Apr 1st, 2016

A New Challenge to Oregon’s “Physical Impact Rule”


Jonathan Henderson

Jonathan Henderson

Under Oregon law, a plaintiff may not recover for purely emotional or psychic injury in a claim for negligent infliction of emotional distress, absent a special relationship, unless that plaintiff also suffered a direct accompanying injury to his or her person.  This principle, which has become known as the “physical impact rule,” has been in effect in Oregon since the 1940s.[i]

In 1986, the Oregon Supreme Court was poised to review the rule in Saechao v. Matsakoun, a case where the Court of Appeals, in a divided 6-4 en banc decision, held that child siblings who witnessed a motorist negligently run over and kill their brother could not recover because they were not physically impacted in the collision.[ii]  After the Supreme Court granted review, but before oral argument was scheduled to be held, the parties settled the matter, thereby precluding the Court from revisiting the rule.  Since then, the rule has seen continued application by Oregon appellate courts.[iii]

Just last week, however, the Supreme Court took review of a case challenging the rule.  The case, Philibert v. Kluser,[iv] involves two young children who witnessed their brother die after being struck in a crosswalk.  The Oregon Court of Appeals summarily affirmed the dismissal of a claim for negligent infliction of emotional distress, citing Saechao.  The Supreme Court granted review, and framed the issue as follows: “Under what circumstances, if any, can a person who suffers emotional trauma from witnessing negligently-caused harm to another person recover for that injury?”
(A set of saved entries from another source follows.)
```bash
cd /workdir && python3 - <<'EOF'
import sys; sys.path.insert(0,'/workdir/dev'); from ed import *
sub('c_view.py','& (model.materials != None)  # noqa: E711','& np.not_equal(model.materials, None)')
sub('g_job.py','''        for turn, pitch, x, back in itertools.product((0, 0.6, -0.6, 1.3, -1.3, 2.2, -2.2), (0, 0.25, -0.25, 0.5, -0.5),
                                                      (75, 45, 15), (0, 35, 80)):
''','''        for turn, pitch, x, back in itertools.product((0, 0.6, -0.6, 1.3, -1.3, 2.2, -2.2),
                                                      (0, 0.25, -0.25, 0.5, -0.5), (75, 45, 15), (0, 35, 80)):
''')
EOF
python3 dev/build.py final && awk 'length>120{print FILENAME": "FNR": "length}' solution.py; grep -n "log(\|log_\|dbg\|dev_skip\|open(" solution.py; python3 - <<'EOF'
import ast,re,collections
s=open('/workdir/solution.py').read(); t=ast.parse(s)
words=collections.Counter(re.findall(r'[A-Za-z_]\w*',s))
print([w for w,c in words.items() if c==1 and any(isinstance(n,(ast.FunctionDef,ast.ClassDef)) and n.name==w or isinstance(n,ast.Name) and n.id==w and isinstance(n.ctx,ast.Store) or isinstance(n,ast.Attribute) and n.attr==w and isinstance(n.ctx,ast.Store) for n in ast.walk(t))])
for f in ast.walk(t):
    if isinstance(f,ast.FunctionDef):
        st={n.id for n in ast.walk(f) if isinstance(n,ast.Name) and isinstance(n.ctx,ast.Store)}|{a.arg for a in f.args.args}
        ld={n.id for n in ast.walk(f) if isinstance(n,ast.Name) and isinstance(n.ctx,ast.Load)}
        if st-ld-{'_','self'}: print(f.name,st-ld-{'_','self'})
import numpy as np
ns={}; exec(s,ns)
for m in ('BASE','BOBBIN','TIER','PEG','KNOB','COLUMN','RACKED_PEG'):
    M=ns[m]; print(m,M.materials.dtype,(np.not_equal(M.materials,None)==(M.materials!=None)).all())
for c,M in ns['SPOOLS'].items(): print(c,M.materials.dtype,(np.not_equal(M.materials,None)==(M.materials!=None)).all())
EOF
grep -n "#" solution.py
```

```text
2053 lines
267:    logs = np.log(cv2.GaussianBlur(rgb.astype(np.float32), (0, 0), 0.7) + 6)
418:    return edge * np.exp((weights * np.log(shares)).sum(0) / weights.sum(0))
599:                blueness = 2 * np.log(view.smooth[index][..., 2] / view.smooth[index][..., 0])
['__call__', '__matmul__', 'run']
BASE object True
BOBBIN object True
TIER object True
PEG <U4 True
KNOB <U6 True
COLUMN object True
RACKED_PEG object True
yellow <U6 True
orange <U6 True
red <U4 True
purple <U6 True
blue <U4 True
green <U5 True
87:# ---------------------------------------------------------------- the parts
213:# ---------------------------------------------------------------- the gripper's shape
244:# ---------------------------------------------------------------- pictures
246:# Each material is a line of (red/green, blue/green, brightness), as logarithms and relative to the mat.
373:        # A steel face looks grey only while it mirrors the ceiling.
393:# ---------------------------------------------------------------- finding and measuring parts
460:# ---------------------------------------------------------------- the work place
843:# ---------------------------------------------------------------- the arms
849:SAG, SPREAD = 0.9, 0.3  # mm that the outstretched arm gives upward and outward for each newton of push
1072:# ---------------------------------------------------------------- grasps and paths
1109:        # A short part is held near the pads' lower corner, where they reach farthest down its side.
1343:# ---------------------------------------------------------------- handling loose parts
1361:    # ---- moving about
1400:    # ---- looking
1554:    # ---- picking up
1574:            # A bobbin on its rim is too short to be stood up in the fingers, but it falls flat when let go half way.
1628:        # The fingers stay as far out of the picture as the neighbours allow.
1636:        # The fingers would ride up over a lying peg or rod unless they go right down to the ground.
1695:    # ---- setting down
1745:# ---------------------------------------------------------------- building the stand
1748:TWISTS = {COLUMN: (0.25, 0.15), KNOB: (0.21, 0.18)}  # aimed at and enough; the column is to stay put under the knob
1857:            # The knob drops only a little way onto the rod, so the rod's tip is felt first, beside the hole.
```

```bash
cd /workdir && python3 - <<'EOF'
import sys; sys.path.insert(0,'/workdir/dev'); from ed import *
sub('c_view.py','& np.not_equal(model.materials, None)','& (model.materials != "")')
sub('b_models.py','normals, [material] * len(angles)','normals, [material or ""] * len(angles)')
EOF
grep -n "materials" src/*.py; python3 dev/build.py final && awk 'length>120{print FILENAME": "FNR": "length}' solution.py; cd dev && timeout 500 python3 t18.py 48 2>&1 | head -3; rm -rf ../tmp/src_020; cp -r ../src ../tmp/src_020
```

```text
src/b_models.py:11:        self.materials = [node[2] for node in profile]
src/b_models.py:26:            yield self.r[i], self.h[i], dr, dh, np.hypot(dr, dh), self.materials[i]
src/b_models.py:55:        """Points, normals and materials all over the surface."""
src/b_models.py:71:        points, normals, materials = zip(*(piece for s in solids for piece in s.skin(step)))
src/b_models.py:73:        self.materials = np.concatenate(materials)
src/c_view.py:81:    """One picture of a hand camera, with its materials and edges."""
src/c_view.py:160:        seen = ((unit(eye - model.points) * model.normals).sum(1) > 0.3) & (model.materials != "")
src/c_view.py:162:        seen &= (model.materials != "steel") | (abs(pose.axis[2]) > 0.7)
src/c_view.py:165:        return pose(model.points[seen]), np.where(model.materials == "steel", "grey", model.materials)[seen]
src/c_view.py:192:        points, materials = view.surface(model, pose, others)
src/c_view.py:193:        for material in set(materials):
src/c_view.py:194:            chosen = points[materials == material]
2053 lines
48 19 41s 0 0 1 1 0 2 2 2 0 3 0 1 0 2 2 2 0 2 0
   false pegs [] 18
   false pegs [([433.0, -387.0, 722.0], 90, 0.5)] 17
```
The petitioners request that the Supreme Court disavow the physical impact rule and replace it with the more-common “zone of danger” test.  In general, this test allows for recovery where the claimant was placed in immediate risk of physical harm by the defendant’s negligence and is frightened by the risk of harm.[v]  Depending on the jurisdiction, the zone of danger test may include other elements that limit the right of recovery even more.

If the Court rejects the physical impact rule in favor of some other rule that is more favorable to plaintiffs, such as the “zone of danger” test, this could open the door to a lot of new claims.

 

 

[i] See Fehely v. Senders, 170 Or 457, 461, 135 P.2d 283 (1943) (holding that some form of physical injury is required before a plaintiff may recover for emotional distress).  The Supreme Court has reiterated the rule over the years. See, e.g., Hammond v. Central Lane Communications Center, 312 Or 17, 23, 816 P.2d 593 (1991) (“[W]e have not yet extended liability for ordinary negligence to solely psychic or emotional injury not accompanying any actual or threatened physical harm or any injury to another legally protected interest.”) (Quoting Norwest v. Presbyterian Intercommunity Hosp., 293 Or 543, 558-59, 652 P.2d 318 (1982)).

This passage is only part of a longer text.